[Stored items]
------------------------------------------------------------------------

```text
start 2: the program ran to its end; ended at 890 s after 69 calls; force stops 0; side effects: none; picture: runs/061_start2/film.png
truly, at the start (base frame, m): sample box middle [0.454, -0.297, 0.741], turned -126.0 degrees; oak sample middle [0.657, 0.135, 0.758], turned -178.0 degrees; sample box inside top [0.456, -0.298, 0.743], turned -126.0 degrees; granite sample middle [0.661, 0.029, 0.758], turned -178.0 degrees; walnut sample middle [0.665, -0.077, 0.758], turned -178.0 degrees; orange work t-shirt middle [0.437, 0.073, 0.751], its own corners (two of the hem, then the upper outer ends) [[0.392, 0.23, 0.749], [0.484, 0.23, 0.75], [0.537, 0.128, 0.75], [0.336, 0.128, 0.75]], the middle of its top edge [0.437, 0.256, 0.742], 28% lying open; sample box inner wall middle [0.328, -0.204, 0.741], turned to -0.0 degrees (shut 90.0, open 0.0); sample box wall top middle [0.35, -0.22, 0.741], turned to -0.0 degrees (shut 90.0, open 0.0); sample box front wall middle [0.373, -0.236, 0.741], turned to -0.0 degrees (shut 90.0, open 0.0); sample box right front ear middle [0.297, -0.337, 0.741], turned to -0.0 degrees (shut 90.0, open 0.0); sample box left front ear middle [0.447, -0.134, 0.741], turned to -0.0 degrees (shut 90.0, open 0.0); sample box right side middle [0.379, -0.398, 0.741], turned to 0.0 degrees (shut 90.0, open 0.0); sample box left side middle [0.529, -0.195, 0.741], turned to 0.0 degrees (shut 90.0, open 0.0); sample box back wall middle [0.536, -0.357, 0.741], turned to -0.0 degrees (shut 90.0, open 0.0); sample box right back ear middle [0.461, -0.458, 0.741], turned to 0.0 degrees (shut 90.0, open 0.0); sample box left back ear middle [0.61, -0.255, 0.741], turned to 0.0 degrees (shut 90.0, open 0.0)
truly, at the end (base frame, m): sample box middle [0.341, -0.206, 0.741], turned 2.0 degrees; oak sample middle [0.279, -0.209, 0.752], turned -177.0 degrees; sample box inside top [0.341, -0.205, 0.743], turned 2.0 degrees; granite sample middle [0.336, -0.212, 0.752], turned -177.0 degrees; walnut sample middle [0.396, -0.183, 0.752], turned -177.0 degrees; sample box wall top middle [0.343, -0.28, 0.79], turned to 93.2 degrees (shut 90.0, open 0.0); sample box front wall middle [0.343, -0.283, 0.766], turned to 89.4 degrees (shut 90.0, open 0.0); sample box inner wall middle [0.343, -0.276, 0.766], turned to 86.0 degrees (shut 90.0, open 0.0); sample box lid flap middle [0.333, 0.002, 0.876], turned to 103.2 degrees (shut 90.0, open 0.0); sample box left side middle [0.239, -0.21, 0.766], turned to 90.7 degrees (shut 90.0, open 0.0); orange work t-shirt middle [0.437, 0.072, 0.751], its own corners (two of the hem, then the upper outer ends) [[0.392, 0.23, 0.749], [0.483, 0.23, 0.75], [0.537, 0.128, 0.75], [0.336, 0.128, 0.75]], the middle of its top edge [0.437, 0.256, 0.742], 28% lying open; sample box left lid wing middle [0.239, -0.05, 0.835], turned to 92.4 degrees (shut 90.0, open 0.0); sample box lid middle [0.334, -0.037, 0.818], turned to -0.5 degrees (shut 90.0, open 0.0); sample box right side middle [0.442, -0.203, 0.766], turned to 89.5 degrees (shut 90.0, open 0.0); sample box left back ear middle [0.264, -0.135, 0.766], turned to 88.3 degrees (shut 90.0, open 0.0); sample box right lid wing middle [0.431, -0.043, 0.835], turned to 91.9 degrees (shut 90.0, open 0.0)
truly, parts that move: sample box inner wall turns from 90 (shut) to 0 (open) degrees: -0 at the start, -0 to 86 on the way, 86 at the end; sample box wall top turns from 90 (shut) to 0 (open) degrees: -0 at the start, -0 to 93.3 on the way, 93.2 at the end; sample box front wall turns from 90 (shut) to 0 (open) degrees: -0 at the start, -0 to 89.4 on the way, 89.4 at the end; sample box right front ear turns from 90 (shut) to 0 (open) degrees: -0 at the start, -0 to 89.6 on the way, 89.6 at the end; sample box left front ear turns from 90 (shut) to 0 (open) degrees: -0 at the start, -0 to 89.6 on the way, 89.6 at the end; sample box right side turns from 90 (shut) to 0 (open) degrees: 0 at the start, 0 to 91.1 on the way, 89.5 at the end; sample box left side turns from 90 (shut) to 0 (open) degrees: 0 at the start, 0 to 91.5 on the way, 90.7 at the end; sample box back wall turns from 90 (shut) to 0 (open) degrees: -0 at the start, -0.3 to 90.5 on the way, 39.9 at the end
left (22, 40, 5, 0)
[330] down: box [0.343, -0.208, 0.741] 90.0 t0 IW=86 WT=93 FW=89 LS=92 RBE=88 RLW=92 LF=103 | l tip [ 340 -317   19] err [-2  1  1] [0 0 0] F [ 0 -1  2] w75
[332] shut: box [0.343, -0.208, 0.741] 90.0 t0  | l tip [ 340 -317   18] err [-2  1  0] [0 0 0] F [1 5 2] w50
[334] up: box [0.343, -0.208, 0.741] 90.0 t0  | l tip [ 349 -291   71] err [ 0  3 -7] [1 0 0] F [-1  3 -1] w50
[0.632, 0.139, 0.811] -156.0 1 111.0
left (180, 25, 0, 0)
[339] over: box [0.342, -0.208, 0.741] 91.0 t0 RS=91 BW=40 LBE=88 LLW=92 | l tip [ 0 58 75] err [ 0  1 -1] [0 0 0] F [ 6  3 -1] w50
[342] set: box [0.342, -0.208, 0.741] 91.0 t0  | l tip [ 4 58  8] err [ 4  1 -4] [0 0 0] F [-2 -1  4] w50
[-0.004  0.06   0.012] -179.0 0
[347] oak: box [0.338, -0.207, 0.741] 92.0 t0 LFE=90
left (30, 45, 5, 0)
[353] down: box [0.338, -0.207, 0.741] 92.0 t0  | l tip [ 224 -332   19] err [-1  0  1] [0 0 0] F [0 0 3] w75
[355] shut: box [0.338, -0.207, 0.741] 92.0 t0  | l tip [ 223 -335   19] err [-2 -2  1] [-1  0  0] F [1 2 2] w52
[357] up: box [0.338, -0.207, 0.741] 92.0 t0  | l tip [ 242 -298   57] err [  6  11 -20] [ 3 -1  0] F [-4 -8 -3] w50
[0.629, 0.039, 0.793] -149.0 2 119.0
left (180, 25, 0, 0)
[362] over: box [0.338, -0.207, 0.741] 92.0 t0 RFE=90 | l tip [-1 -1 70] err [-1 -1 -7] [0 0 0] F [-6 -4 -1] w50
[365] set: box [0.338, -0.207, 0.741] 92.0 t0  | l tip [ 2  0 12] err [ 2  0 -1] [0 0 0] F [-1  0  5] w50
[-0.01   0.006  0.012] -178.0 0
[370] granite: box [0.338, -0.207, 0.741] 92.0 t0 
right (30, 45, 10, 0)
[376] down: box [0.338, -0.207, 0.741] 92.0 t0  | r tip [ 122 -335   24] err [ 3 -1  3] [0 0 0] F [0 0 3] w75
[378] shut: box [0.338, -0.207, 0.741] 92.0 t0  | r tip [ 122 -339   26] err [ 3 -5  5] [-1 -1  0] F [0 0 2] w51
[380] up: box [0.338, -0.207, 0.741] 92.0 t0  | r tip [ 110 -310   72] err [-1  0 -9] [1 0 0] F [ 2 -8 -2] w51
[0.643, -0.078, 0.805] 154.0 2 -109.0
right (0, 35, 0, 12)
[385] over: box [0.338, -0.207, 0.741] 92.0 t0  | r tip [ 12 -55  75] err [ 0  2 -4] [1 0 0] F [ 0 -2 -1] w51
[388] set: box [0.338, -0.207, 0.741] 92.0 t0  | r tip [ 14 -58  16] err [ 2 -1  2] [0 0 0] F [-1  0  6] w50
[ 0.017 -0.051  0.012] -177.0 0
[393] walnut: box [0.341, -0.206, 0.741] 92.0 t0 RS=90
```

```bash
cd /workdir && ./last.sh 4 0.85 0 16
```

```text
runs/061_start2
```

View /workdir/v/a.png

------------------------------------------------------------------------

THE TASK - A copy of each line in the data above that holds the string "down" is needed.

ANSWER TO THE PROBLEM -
[330] down: box [0.343, -0.208, 0.741] 90.0 t0 IW=86 WT=93 FW=89 LS=92 RBE=88 RLW=92 LF=103 | l tip [ 340 -317   19] err [-2  1  1] [0 0 0] F [ 0 -1  2] w75
[353] down: box [0.338, -0.207, 0.741] 92.0 t0  | l tip [ 224 -332   19] err [-1  0  1] [0 0 0] F [0 0 3] w75
[376] down: box [0.338, -0.207, 0.741] 92.0 t0  | r tip [ 122 -335   24] err [ 3 -1  3] [0 0 0] F [0 0 3] w75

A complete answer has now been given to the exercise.